Parapluie rouge, C.1955
T, État de New York 1950
Ouvrier de Mondrian, 1954


Les sujets humains sont rarement le point focal, en fait leurs visages sont invariablement obscurcis, tandis que son utilisation fréquente du film Kodachrome expiré, donne des touches de couleur - fournies par des publicités au néon, des parapluies ou des taxis jaunes - un ton sourd, presque pastel, à temps faisant que les images ressemblent plus à une peinture qu'à une photographie.

«J'aime quand on n'est pas sûr de ce que l'on voit. Quand on ne sait pas pourquoi le photographe a pris une photo et quand on ne sait pas pourquoi on la regarde, tout d'un coup on découvre quelque chose que l'on commence à voir. J'aime cette confusion.

Appel téléphonique, 1957
Ne marchez pas, 1952
Pied sur l'IE, 1954


Son style était unique, rejetant le réalisme cruel de ses contemporains et se consacrant à la place à trouver la beauté dans l'ordinaire; moments d'humanité et de sérénité dans les rues claustrophobes de Manhattan. Ses images évoquent un sentiment de calme et de positivité, sentiments rarement associés aux photographies de New York.

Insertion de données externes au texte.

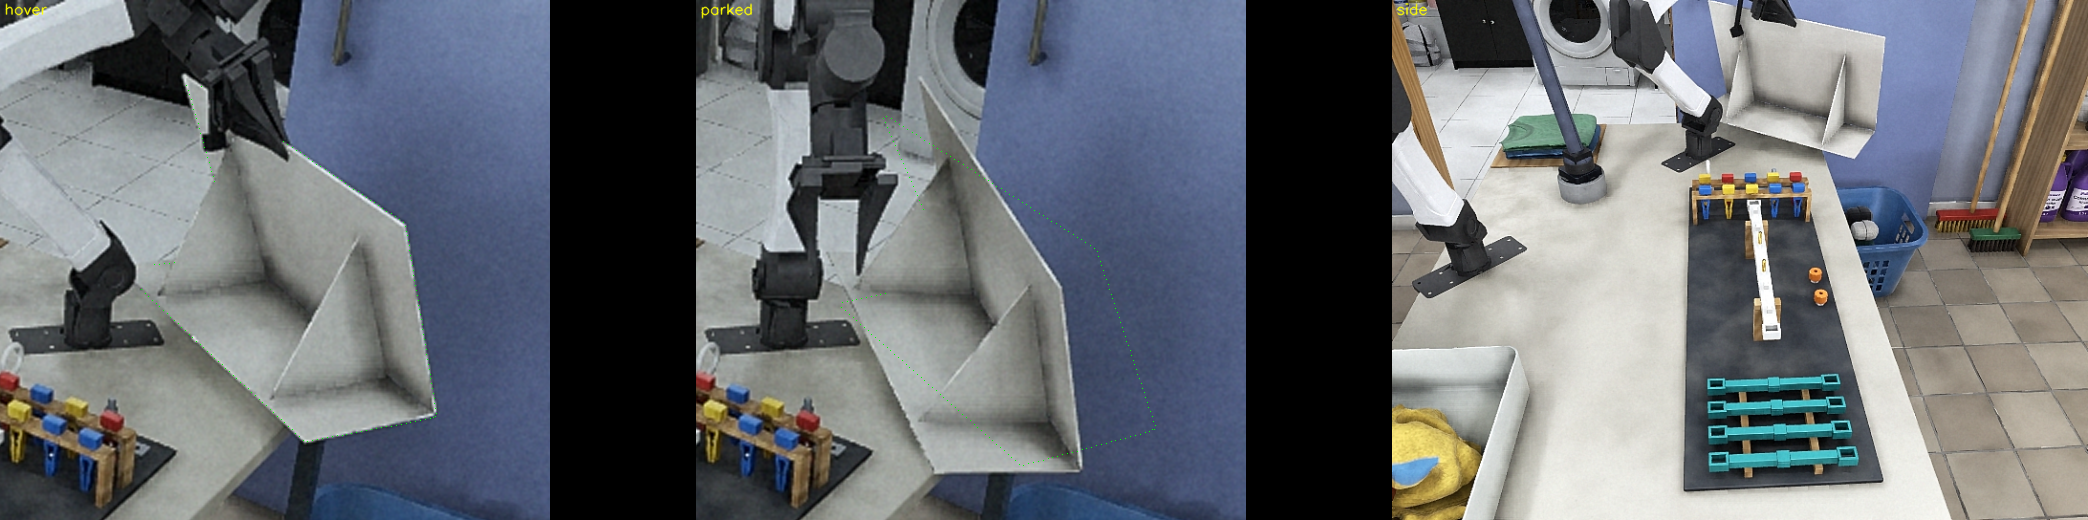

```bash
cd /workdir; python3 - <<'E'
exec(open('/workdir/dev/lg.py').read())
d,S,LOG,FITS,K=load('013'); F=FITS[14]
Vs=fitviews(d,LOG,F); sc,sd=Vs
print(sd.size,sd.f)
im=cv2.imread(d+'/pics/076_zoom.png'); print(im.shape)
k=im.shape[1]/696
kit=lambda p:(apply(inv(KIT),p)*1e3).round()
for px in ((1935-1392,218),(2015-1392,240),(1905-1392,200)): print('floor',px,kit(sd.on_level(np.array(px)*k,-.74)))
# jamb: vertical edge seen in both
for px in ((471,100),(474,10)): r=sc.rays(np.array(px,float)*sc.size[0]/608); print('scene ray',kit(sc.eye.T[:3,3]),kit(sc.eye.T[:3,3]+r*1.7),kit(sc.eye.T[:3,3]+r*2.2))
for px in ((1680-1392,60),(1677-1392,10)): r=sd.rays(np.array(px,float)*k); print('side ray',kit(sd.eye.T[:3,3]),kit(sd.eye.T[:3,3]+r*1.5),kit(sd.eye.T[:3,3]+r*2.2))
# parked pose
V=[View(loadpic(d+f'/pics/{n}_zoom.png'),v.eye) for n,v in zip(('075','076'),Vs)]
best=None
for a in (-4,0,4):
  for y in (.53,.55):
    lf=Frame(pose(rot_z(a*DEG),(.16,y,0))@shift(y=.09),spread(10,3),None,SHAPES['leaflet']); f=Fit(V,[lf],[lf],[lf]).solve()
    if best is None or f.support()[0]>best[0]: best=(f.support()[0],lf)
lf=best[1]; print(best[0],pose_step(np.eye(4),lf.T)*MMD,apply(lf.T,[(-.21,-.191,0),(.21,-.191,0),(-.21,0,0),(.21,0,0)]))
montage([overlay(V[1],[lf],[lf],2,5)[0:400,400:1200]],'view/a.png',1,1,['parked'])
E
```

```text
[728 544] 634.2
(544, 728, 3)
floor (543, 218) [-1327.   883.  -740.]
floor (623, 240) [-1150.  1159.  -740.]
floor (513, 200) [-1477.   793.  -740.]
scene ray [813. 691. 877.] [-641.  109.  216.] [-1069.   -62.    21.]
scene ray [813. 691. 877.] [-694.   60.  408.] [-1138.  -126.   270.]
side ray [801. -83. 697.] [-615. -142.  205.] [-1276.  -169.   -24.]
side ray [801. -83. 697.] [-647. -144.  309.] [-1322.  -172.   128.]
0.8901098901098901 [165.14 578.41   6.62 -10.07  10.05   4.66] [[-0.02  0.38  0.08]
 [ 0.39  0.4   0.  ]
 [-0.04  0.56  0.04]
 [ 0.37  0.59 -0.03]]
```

«Je n'ai jamais été submergé par le désir de devenir célèbre. Ce n'est pas que je ne voulais pas que mon travail soit apprécié, mais pour une raison quelconque - peut-être parce que mon père désapprouvait presque tout ce que je faisais - dans un endroit secret de mon être, il y avait un désir d'éviter le succès.

Train de l'IE, 1954


Leiter a passé une grande partie de sa vie professionnelle en tant que photographe de mode, travaillant pour une foule de publications renommées telles que Elle et Harper's Bazaar, mais était, jusqu'à assez récemment, relativement inconnu du monde de l'art au sens large. Cet anonymat relatif semblait lui convenir, un personnage naturellement effacé, qui considérait la célébrité comme une distraction indésirable.

En 2006, Leiter, alors âgé de 82 ans, assisté de l'historien de l'art Martin Harrison et de la Howard Greenberg Gallery, a publié "Couleur précoce", une collection de photographies personnelles en couleur de ses vastes archives. Un succès majeur, il a conduit à la première grande rétrospective de Leiter et d'innombrables expositions dans le monde entier, dont sa première exposition européenne à la Fondation Henri Cartier-Bresson à Paris, en 2008. En 2013, le cinéaste britannique Tomas Leach a réalisé le documentaire "Sans se presser », un portrait intime de Leiter qui a été largement salué.

Réflexion, 1958
Soames Bantry, Nova, 1960


Leiter a continué à prendre des photos presque jusqu'à sa mort fin 2013, à l'âge de quatre-vingt-neuf ans. Ses œuvres font partie des collections de nombreux musées et galeries prestigieux à travers le monde et continuent d'inspirer et de ravir ceux qui les regardent.

«Je suis peut-être démodé. Mais je crois qu'il existe une recherche de la beauté - un plaisir dans les belles choses du monde. Et je ne pense pas qu’il faille s’excuser pour cela.